The world famous Musée du Louvre in Paris! |
France has been on the cutting edge of making art into our understanding of Art. From the Renaissance through the Impressionist period, and into our modern day, the Art world would not be the same without French influence.
I'm going to share some of the most famous classic works of art by some of the biggest names to enter the Art World, as well as what is going on in modern French Art.
Read more about my favorite French artists and their works after the jump!
La Grande Odalisque, 1814, Oil on Canvas |
Famous French painter Jean Auguste Dominique Ingres was born at Montauban (Tarn-et-Garonne, Midi Pyrenees, France) on the August 29th, 1780. His first lessons in art he received from his father, who was a painter and sculptor. Ingres continued then his training in the Toulouse Academy. In 1801 he won the Prix de Rome with his painting masterpiece the Ambassadors of Agamemnon, and since that time gained wide recognition. He is known as one of the major portrait painters of the 19th century. The Ingres museum in Montauban, founded 1843, received the contents of his studio by bequest. Numerous of his famous paintings and great amount of drawings are exhibiting there. Among Ingres' fine masterpieces are these on our display: The Grande Odalisque (above), The Odalisque, The Girls Montagus, The m-le Riviere, The Source, The Turkish bath.
Paul Cezanne (1839 - 1906)
Mont Sainte Victoire, 1882-1885, Post-Impressionism |
Pierre Auguste Renoir (1841-1919)
Moulin de la Galette, 1876, Oil on Canvas |
At the table first at the right some Renoir's friends are depicted: Norbert Goeneutte, Frank Lamy and George Riviere. The girl on the front plan (in the striped dress) is thought to be Estelle, the younger sister of Renoir's model, Jeanne. The girl in the pink dress is another of artist's model Margot. She is dancing with the painter Cardenas.

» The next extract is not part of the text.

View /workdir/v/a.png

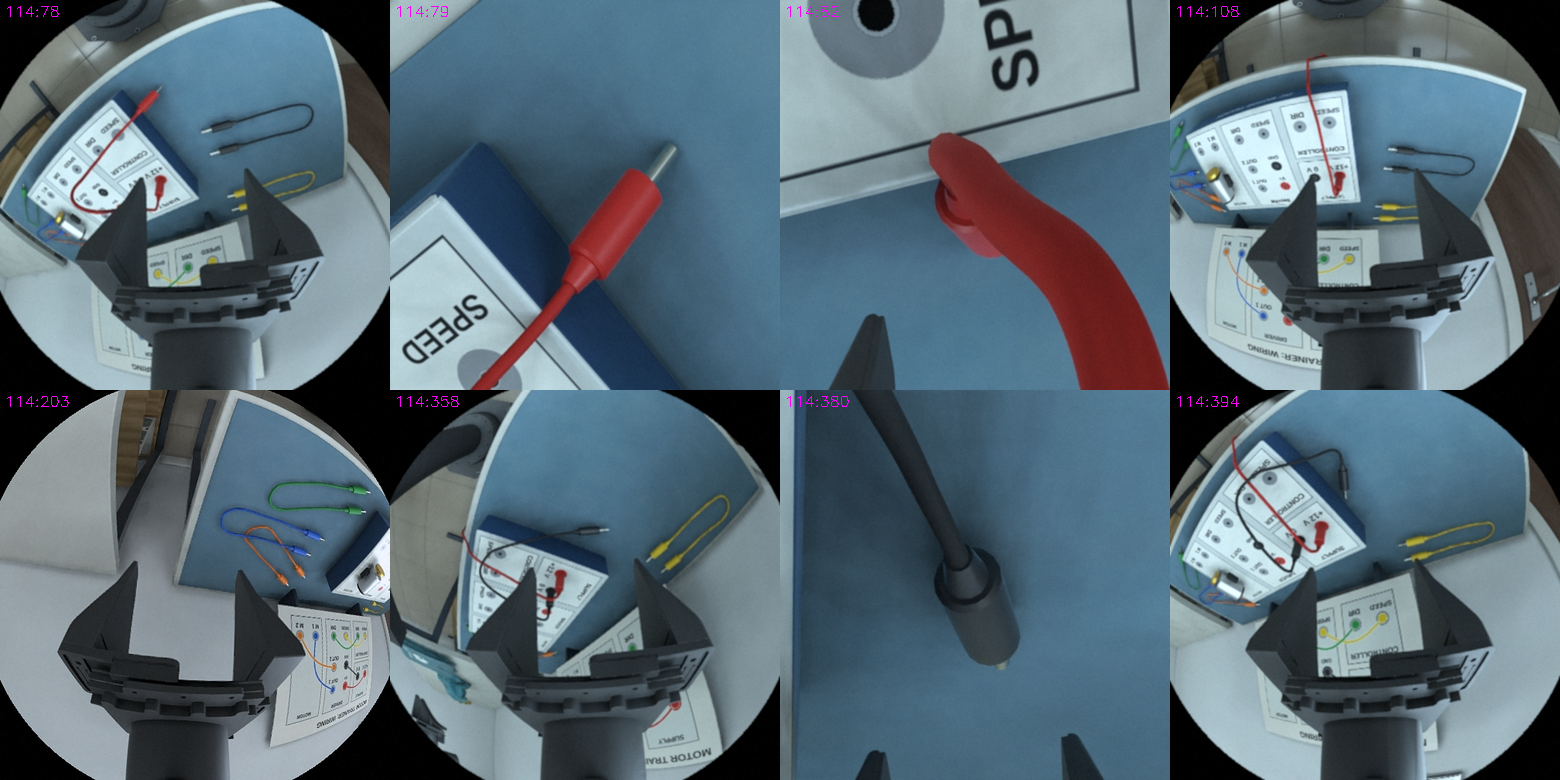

Renoir painted some other versions of the Moulin de la Galette. A painting smaller than that one in the Louvre is now in the John Hay Whitney collection in the USA; a small design is now in the Ordrupgard Museum in Denmark. It is a matter of some doubt up to now which canvas was painted on the spot in the Moulin de la Galette cafe. If it was the Louvre largest canvas, it would in any case have been worked and finished in the artist's studio in Paris.
Claude Monet (1840–1926)
Undoubtedly one of the most famous french artists of all, and claimed to be the founder of Impressionism. Monet was born in Paris but moved to Normandy with his family in 1845. He spent his later years in Normamdy but also spent time in London and Holland.
In 1890 Monet purchased his home in Giverny where he spent the remaining years of his life.
Monet was particularly interested in the effect of light and would paint the same scene in different lighting conditions or times of the day. For example, he painted around 20 versions of the Rouen Cathedral from dawn . Water Lilies (above) was a series of approximately 250 oil paintings by Monet during the French Impressionist period. The paintings depict Monet's flower garden in Givenchy, France, and were the main focus of Monet's artistic production during the last thirty years of his life. Many of the works were painted while Monet suffered from cataracts.
Henri Matisse (1869-1954)Matisse was one of the most important famous french artists of the 20th century. He's also my favorite!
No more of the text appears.